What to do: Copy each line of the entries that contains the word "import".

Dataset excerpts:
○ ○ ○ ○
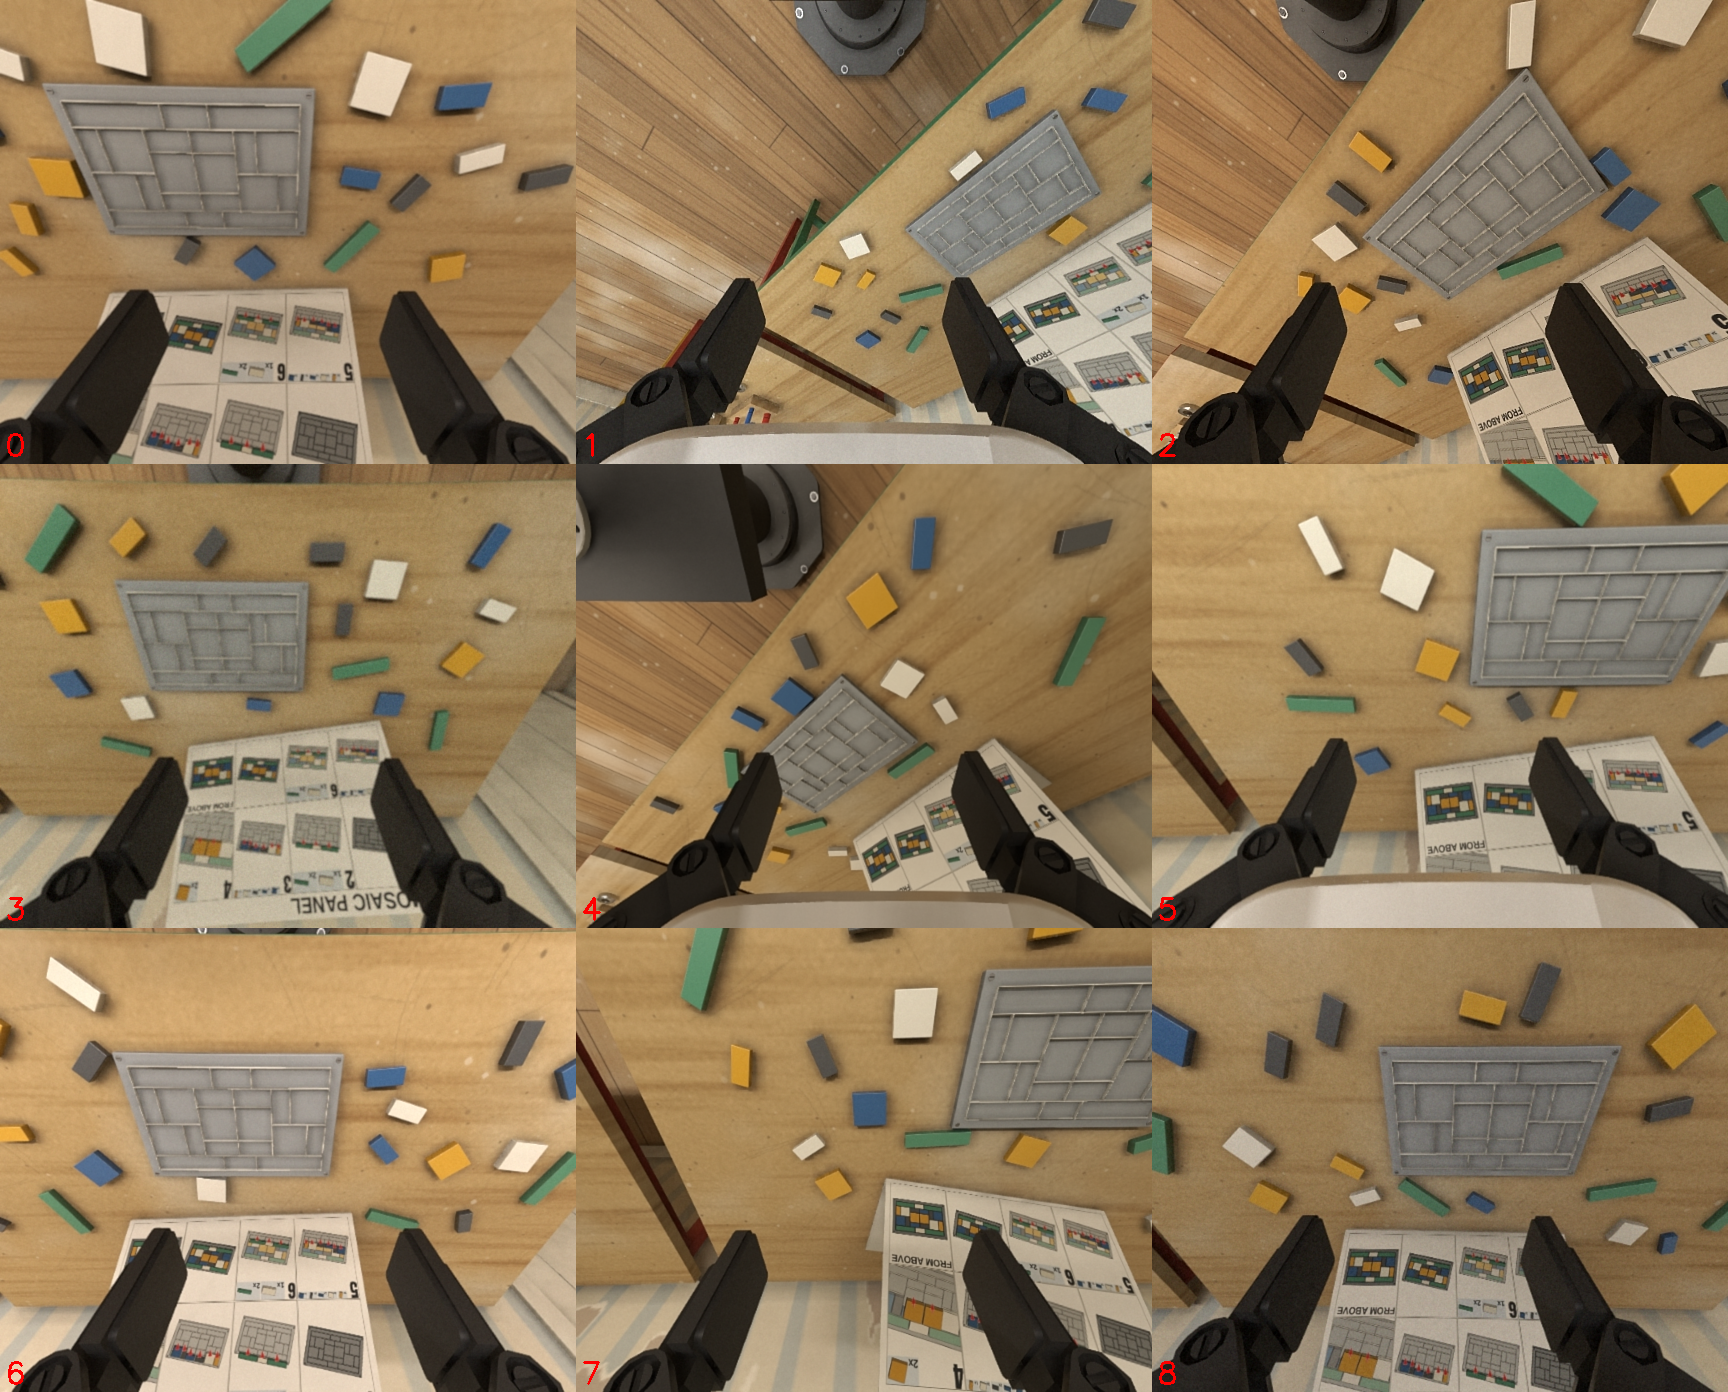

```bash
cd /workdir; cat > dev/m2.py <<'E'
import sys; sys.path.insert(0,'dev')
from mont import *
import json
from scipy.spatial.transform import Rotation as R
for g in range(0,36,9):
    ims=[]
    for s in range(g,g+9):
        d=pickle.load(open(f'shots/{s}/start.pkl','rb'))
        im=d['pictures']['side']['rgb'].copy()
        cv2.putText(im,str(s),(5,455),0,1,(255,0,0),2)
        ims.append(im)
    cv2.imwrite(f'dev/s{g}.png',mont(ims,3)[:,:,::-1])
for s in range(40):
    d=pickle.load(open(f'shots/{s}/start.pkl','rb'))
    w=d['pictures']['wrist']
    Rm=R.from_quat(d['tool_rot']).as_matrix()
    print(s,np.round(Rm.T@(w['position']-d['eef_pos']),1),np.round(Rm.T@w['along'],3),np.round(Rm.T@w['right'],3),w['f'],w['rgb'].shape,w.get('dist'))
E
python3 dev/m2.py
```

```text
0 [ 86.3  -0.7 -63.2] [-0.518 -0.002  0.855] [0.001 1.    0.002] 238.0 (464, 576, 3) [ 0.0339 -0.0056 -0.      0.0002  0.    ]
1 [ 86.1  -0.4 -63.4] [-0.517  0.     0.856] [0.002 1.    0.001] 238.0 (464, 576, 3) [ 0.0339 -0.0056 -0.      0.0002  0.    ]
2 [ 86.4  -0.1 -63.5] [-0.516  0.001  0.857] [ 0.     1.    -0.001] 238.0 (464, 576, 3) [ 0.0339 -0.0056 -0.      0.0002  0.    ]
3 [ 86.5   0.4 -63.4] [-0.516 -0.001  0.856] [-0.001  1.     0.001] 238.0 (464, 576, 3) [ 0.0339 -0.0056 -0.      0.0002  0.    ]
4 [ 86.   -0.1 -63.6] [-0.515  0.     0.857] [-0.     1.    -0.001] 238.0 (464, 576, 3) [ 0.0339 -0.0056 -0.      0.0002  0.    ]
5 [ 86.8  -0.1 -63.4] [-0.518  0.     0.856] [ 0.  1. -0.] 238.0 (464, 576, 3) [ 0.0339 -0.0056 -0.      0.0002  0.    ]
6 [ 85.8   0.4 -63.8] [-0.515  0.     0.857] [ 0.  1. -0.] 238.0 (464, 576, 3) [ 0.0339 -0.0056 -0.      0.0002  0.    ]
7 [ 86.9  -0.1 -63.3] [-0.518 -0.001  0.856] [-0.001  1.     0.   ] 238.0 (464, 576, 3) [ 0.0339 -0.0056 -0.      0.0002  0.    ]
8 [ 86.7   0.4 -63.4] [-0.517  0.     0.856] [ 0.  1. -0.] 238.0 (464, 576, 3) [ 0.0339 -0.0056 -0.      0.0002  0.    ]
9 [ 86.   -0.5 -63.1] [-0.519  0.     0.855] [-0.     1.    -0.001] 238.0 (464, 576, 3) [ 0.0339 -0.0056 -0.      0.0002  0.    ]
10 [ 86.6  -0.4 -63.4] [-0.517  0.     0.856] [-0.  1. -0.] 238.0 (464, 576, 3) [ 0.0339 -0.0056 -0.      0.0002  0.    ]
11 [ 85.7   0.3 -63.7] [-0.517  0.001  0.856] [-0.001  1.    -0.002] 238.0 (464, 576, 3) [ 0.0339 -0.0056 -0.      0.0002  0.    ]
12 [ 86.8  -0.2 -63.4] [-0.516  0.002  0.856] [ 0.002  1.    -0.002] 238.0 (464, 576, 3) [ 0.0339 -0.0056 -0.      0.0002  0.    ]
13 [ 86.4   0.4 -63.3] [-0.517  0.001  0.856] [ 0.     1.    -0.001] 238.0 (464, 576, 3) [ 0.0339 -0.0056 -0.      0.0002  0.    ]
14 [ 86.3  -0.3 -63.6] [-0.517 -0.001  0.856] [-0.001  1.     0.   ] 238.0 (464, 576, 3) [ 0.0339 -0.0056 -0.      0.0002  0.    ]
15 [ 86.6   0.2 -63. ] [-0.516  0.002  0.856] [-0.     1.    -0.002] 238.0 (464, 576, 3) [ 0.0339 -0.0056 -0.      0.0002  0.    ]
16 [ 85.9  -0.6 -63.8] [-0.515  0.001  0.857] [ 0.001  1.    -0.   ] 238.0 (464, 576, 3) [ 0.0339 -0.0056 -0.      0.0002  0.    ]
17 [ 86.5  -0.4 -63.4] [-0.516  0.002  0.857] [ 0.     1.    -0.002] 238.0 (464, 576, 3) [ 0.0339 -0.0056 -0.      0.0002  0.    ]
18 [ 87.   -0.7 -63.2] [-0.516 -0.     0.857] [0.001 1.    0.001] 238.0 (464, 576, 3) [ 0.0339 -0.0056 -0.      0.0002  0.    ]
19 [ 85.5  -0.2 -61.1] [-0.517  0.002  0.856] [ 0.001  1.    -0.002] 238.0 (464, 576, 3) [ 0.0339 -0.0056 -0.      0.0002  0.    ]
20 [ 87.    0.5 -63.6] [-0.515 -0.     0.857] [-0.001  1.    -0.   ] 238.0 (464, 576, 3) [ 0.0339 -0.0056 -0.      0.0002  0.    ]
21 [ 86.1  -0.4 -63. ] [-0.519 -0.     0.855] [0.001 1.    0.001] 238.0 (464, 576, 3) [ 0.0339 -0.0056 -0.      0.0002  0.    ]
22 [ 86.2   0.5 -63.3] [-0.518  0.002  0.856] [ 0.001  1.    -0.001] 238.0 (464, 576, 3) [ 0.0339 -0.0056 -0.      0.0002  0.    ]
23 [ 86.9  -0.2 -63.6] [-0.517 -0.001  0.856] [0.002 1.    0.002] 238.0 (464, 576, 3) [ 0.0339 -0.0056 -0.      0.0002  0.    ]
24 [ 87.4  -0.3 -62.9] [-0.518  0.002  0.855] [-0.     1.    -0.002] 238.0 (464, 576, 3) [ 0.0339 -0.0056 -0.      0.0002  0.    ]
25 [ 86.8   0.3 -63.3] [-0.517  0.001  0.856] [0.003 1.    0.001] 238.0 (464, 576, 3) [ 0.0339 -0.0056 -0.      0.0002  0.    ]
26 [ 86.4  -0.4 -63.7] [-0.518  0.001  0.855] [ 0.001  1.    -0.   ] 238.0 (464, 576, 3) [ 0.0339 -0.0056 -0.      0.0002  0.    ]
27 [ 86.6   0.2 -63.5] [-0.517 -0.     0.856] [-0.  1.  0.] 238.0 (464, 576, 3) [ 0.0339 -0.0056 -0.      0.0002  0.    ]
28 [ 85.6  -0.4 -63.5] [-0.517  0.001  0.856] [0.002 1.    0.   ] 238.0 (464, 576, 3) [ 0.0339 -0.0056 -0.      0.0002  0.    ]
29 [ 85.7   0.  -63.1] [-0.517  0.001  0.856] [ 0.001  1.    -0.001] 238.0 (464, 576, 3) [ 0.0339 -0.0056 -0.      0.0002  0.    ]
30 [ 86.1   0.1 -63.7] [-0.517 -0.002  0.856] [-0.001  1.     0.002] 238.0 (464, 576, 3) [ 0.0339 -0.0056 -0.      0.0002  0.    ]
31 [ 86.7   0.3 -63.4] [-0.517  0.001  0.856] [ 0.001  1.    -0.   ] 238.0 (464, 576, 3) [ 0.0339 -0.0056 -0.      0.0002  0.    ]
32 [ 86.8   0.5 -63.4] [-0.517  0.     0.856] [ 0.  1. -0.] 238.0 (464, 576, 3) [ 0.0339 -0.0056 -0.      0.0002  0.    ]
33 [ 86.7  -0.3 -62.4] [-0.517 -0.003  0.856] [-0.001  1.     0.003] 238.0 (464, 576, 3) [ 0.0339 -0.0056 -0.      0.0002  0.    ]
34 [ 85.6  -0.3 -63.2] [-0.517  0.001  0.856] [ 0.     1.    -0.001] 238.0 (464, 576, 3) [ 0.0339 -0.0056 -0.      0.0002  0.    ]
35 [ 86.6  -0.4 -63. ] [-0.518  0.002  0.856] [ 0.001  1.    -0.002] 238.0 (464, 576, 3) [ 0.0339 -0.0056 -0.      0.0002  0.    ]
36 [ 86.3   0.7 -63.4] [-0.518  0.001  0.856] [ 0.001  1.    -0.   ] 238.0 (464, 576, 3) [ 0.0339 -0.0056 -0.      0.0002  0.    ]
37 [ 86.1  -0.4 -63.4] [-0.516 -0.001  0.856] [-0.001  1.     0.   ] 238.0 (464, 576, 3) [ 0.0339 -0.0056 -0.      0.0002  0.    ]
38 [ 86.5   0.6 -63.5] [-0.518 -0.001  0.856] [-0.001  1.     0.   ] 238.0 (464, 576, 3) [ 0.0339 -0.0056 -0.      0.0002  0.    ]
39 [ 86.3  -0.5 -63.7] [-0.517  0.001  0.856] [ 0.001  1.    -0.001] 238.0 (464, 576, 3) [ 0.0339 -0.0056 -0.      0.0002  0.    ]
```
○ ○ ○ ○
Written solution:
import sys; sys.path.insert(0,'dev')
from mont import *
import json
from scipy.spatial.transform import Rotation as R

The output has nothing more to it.